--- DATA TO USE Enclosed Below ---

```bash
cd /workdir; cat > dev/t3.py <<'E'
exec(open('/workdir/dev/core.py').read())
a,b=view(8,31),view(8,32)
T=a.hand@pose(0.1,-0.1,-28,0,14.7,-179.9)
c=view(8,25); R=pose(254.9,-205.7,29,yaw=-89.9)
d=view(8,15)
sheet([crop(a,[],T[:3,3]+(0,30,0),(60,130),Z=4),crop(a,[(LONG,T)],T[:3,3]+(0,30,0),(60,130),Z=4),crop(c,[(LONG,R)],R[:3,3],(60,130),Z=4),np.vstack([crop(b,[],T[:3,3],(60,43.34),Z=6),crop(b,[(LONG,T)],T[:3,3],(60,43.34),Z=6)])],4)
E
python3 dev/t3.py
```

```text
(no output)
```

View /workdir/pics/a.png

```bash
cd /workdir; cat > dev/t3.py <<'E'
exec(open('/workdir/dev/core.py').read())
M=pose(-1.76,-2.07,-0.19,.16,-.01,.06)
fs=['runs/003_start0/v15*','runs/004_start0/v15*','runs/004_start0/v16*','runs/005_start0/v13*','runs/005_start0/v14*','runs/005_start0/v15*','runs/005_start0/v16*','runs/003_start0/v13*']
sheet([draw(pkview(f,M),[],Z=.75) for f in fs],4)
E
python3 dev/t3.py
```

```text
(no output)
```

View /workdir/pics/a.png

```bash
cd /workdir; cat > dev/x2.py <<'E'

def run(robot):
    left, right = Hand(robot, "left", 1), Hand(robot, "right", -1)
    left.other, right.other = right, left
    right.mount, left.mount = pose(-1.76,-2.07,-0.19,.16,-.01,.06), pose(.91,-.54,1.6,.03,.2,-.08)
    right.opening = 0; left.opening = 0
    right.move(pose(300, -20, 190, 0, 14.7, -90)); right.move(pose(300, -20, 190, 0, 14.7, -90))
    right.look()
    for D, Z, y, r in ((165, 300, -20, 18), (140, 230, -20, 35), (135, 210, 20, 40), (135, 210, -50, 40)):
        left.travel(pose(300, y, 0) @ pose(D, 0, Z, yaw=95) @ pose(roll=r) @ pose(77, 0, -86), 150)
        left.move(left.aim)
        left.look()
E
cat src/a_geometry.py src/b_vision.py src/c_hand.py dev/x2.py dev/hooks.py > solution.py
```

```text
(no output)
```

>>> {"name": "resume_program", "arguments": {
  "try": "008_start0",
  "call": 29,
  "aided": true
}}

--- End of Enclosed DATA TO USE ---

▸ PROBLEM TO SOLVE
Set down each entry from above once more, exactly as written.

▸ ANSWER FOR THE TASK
```bash
cd /workdir; cat > dev/t3.py <<'E'
exec(open('/workdir/dev/core.py').read())
a,b=view(8,31),view(8,32)
T=a.hand@pose(0.1,-0.1,-28,0,14.7,-179.9)
c=view(8,25); R=pose(254.9,-205.7,29,yaw=-89.9)
d=view(8,15)
sheet([crop(a,[],T[:3,3]+(0,30,0),(60,130),Z=4),crop(a,[(LONG,T)],T[:3,3]+(0,30,0),(60,130),Z=4),crop(c,[(LONG,R)],R[:3,3],(60,130),Z=4),np.vstack([crop(b,[],T[:3,3],(60,43.34),Z=6),crop(b,[(LONG,T)],T[:3,3],(60,43.34),Z=6)])],4)
E
python3 dev/t3.py
```

```text
(no output)
```

View /workdir/pics/a.png

```bash
cd /workdir; cat > dev/t3.py <<'E'
exec(open('/workdir/dev/core.py').read())
M=pose(-1.76,-2.07,-0.19,.16,-.01,.06)
fs=['runs/003_start0/v15*','runs/004_start0/v15*','runs/004_start0/v16*','runs/005_start0/v13*','runs/005_start0/v14*','runs/005_start0/v15*','runs/005_start0/v16*','runs/003_start0/v13*']
sheet([draw(pkview(f,M),[],Z=.75) for f in fs],4)
E
python3 dev/t3.py
```

```text
(no output)
```

View /workdir/pics/a.png

```bash
cd /workdir; cat > dev/x2.py <<'E'

def run(robot):
    left, right = Hand(robot, "left", 1), Hand(robot, "right", -1)
    left.other, right.other = right, left
    right.mount, left.mount = pose(-1.76,-2.07,-0.19,.16,-.01,.06), pose(.91,-.54,1.6,.03,.2,-.08)
    right.opening = 0; left.opening = 0
    right.move(pose(300, -20, 190, 0, 14.7, -90)); right.move(pose(300, -20, 190, 0, 14.7, -90))
    right.look()
    for D, Z, y, r in ((165, 300, -20, 18), (140, 230, -20, 35), (135, 210, 20, 40), (135, 210, -50, 40)):
        left.travel(pose(300, y, 0) @ pose(D, 0, Z, yaw=95) @ pose(roll=r) @ pose(77, 0, -86), 150)
        left.move(left.aim)
        left.look()
E
cat src/a_geometry.py src/b_vision.py src/c_hand.py dev/x2.py dev/hooks.py > solution.py
```

```text
(no output)
```

>>> {"name": "resume_program", "arguments": {
  "try": "008_start0",
  "call": 29,
  "aided": true
}}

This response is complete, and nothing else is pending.